Дато так расшумелся, что люди на нас уставились, не поймут, чего мы не поделили.
Тут подкатил поезд. Народ на платформе засуетился. Мы тоже встали.
Дато последним забрался в вагон. Поставил чемодан и попросил подать второй, но я сам занес его.
Дали еще звонок, я попрощался с Дато и сказал:
— Если провалишься, лучше не выходи на дорогу, когда вернешься. По тропинке через ущелье топай до деревни, все равно не повезу твои чемоданы, хоть и проезжаю тут с Алазани, когда вечерний поезд приходит.
— Слушаюсь! А ты веди себя разумно, — улыбнулся Дато. — Вижу, в последнее время вытащил вату из ушей, кое-что воспринимаешь, поэтому вручаю тебе свой стол для пинг-понга, пока меня не будет тут. Второе: хватит тебе мух считать, бери из моих книг любую и читай сколько сможешь.
Поезд тронулся. Я кинулся к выходу и спрыгнул. Дато выглянул из окна, что-то крикнул мне и погрозил пальцем, но, к счастью или к несчастью, я не расслышал это «что-то».
В поле созрели зерновые, и вот уже два дня деревня опустела, все перебрались на Алазани — на полевой стан: всё теперь там: и библиотека, и медпункт, и даже фильмы там показывают — на стене зернохранилища.
Огромный склад зерна наполнится через день-другой, а когда он наполнится, наш председатель уставится в небо — не собирается ли в ближайшие дни дождь.
Дорога идет в гору, и моя порожняя двуколка жалобно поскрипывает. Жарко, нечем дышать. Знаю, кто-нибудь скажет: а где летом не жарко? Жарко везде, но так, как у нас бывает, нет уж, не говорите! Никакого дуновения. Листик не шелохнется! Иногда птичка, изморенная жарой, вспорхнет, так веточка и листья на кустике закачаются, правда, но ведь это совсем другое…

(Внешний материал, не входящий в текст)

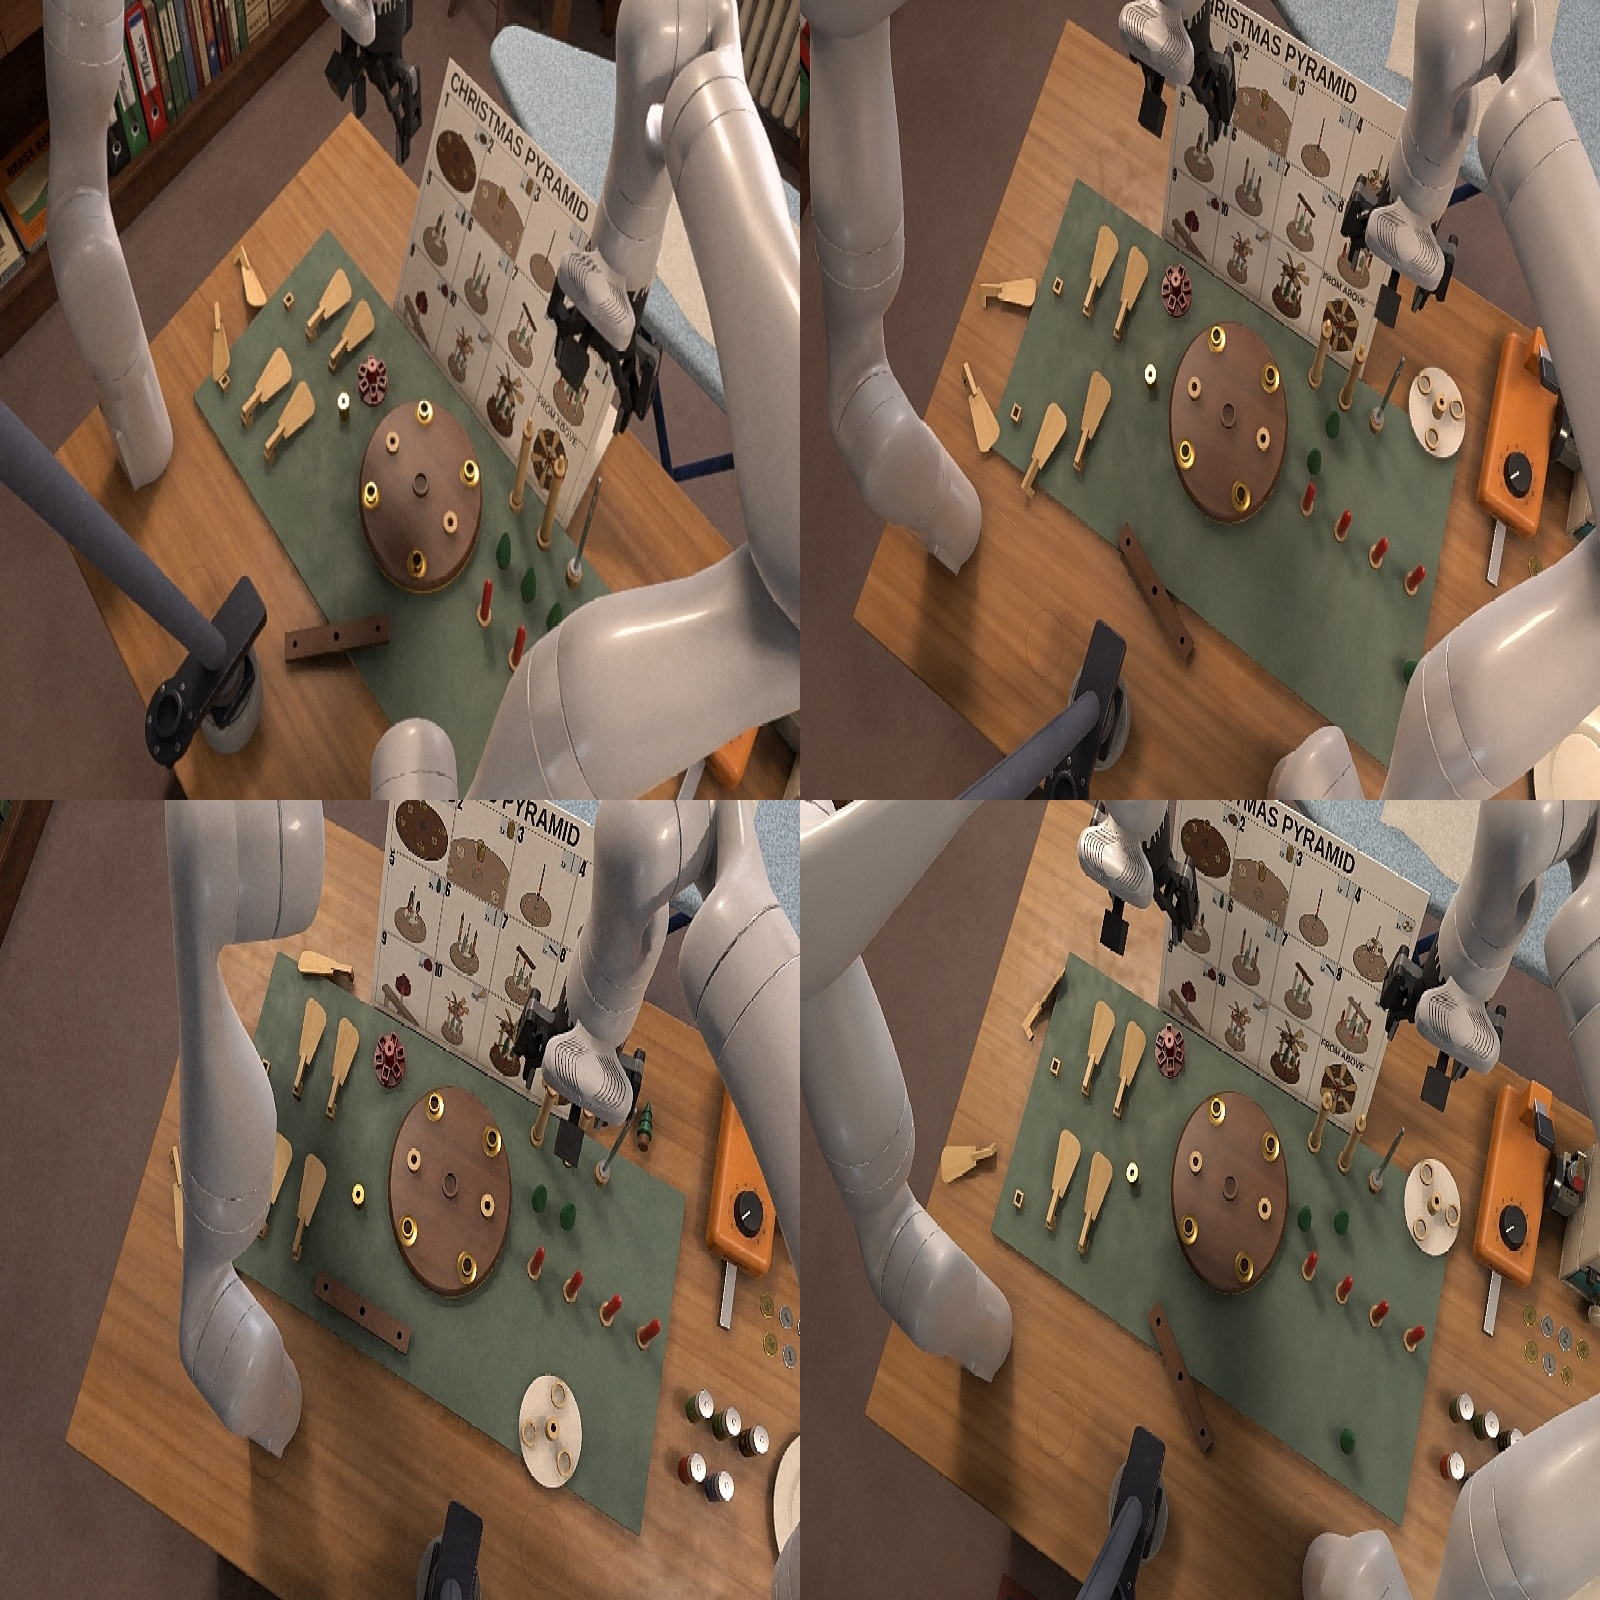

Еду я, громыхает пустая бочка, и не надо мне нисколечко торопиться, вот почему я и Мерцхалу не понукаю, не браню, что тащится еле-еле.
Когда я поравнялся с зернохранилищем, из виноградника напротив выскочил отец Гиви, Кория, и как закричит:
— Погоди, Рати, постой!
Дядя Кория сторож на винограднике, и у меня сердце в пятки ушло: верно, кто-то что-то натворил, а он меня подозревает. С чего бы иначе стал хромой человек сломя голову нестись ко мне!
Я остановил Мерцхалу, встал и стою, жду под палящим солнцем, что скажет дядя Кория. А он бежит, переваливается с ноги на ногу, за спиной у него ружье смешно болтается.
— Рати! Ты проворный мальчик, шустрый! Беги, позови врача! Никора[9] ногу поранила мотыгой! Врач, говорят, за старым полевым складом!
На дяде Кории лица нет, ну как ему откажешь! Сам он до вечера не доковыляет до врача.
Он снял ружье, схватил Мерцхалу за уздечку.
— О ней не беспокойся, отведу в тень, а ты уж не поленись, беги поживей.